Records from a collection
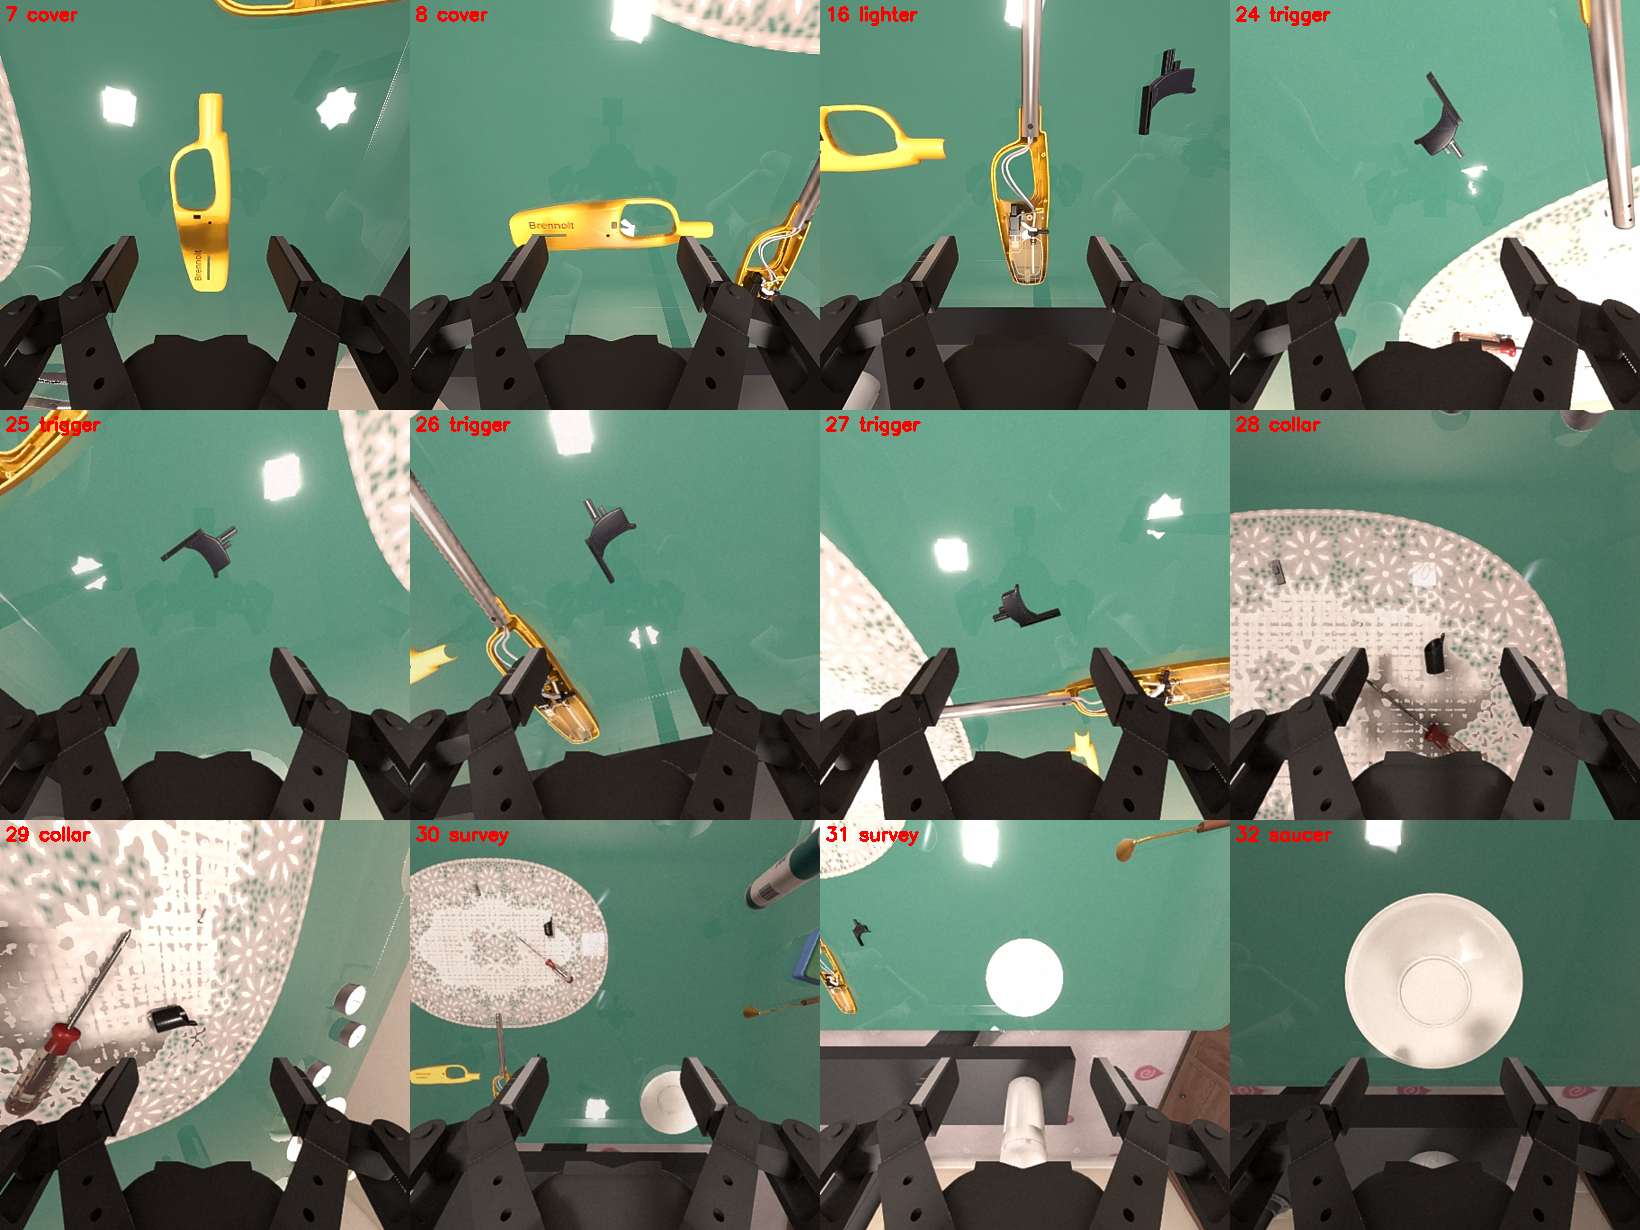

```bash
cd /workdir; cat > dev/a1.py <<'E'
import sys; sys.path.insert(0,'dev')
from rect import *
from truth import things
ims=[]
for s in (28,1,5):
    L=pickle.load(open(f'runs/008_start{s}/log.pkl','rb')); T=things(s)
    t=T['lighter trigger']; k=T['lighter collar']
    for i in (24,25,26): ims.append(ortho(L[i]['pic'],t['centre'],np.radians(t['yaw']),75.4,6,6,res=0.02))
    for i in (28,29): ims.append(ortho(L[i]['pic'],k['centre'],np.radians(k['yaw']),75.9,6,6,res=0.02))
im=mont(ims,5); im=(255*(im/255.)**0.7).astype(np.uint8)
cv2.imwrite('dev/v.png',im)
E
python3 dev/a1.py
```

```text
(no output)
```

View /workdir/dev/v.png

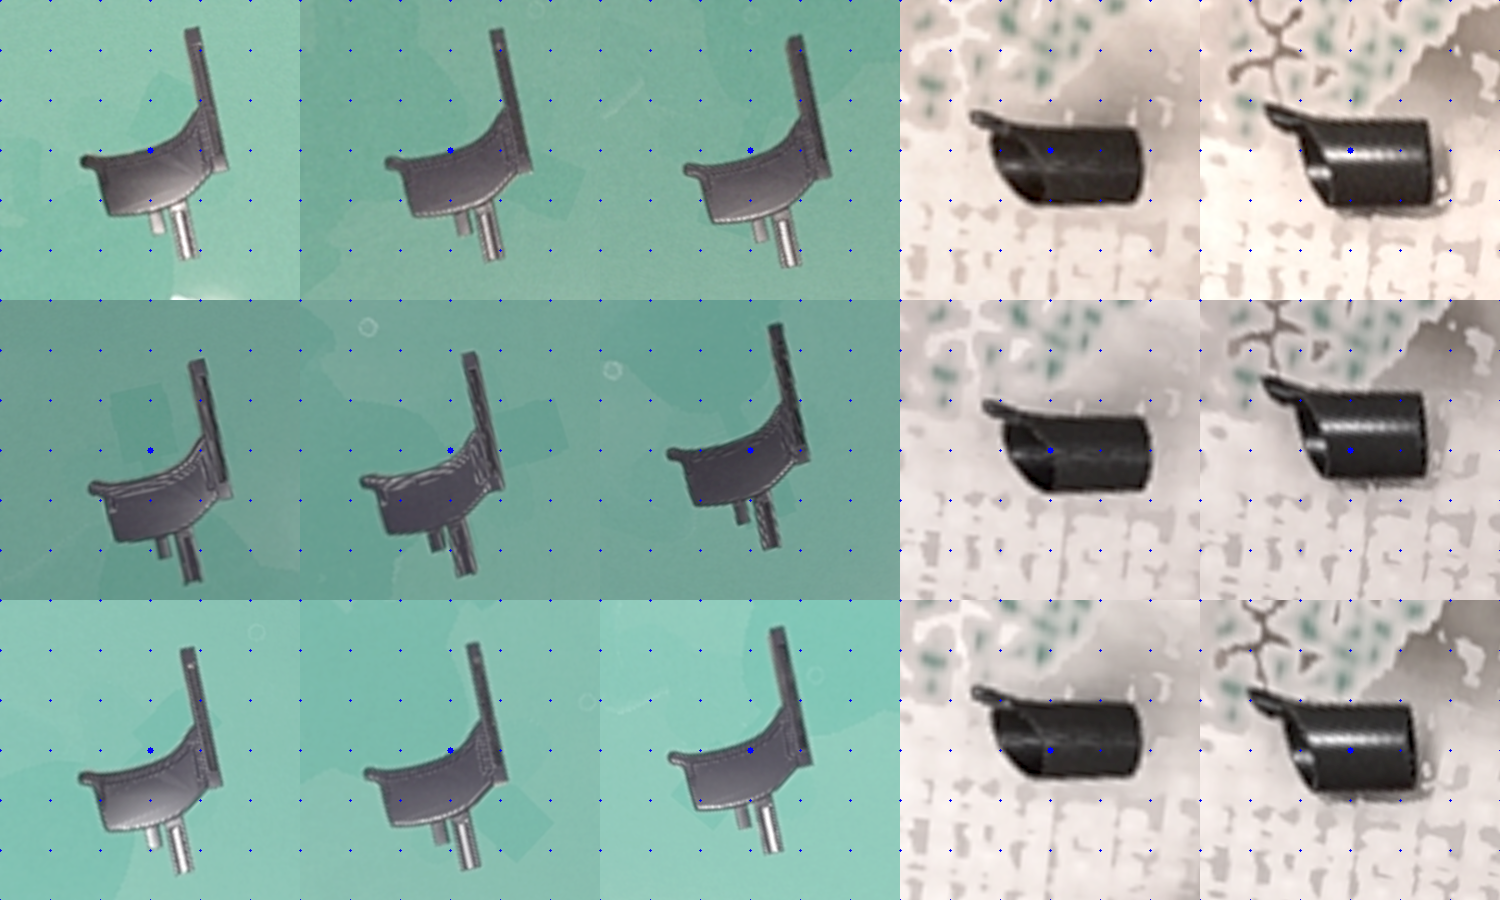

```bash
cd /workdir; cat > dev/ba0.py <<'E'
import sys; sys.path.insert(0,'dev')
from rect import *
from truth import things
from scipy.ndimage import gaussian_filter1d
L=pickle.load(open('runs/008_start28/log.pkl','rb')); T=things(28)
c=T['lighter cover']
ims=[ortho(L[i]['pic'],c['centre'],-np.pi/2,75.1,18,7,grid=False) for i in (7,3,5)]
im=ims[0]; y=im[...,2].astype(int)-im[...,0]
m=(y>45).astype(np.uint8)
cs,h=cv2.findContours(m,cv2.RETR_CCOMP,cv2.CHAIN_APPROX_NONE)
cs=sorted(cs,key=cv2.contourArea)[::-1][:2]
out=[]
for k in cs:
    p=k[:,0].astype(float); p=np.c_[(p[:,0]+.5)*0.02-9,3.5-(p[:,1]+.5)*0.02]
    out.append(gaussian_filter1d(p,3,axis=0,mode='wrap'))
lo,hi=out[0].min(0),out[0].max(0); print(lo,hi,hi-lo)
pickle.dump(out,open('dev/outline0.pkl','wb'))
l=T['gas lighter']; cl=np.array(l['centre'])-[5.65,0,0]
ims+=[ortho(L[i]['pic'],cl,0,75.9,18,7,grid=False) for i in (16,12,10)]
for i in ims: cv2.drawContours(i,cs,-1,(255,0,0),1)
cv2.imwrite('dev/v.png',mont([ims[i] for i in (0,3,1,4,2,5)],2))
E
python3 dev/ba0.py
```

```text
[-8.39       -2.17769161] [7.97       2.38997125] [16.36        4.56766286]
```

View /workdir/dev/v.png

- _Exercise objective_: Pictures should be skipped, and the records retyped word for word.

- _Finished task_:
```bash
cd /workdir; cat > dev/a1.py <<'E'
import sys; sys.path.insert(0,'dev')
from rect import *
from truth import things
ims=[]
for s in (28,1,5):
    L=pickle.load(open(f'runs/008_start{s}/log.pkl','rb')); T=things(s)
    t=T['lighter trigger']; k=T['lighter collar']
    for i in (24,25,26): ims.append(ortho(L[i]['pic'],t['centre'],np.radians(t['yaw']),75.4,6,6,res=0.02))
    for i in (28,29): ims.append(ortho(L[i]['pic'],k['centre'],np.radians(k['yaw']),75.9,6,6,res=0.02))
im=mont(ims,5); im=(255*(im/255.)**0.7).astype(np.uint8)
cv2.imwrite('dev/v.png',im)
E
python3 dev/a1.py
```

```text
(no output)
```

View /workdir/dev/v.png


```bash
cd /workdir; cat > dev/ba0.py <<'E'
import sys; sys.path.insert(0,'dev')
from rect import *
from truth import things
from scipy.ndimage import gaussian_filter1d
L=pickle.load(open('runs/008_start28/log.pkl','rb')); T=things(28)
c=T['lighter cover']
ims=[ortho(L[i]['pic'],c['centre'],-np.pi/2,75.1,18,7,grid=False) for i in (7,3,5)]
im=ims[0]; y=im[...,2].astype(int)-im[...,0]
m=(y>45).astype(np.uint8)
cs,h=cv2.findContours(m,cv2.RETR_CCOMP,cv2.CHAIN_APPROX_NONE)
cs=sorted(cs,key=cv2.contourArea)[::-1][:2]
out=[]
for k in cs:
    p=k[:,0].astype(float); p=np.c_[(p[:,0]+.5)*0.02-9,3.5-(p[:,1]+.5)*0.02]
    out.append(gaussian_filter1d(p,3,axis=0,mode='wrap'))
lo,hi=out[0].min(0),out[0].max(0); print(lo,hi,hi-lo)
pickle.dump(out,open('dev/outline0.pkl','wb'))
l=T['gas lighter']; cl=np.array(l['centre'])-[5.65,0,0]
ims+=[ortho(L[i]['pic'],cl,0,75.9,18,7,grid=False) for i in (16,12,10)]
for i in ims: cv2.drawContours(i,cs,-1,(255,0,0),1)
cv2.imwrite('dev/v.png',mont([ims[i] for i in (0,3,1,4,2,5)],2))
E
python3 dev/ba0.py
```

```text
[-8.39       -2.17769161] [7.97       2.38997125] [16.36        4.56766286]
```

View /workdir/dev/v.png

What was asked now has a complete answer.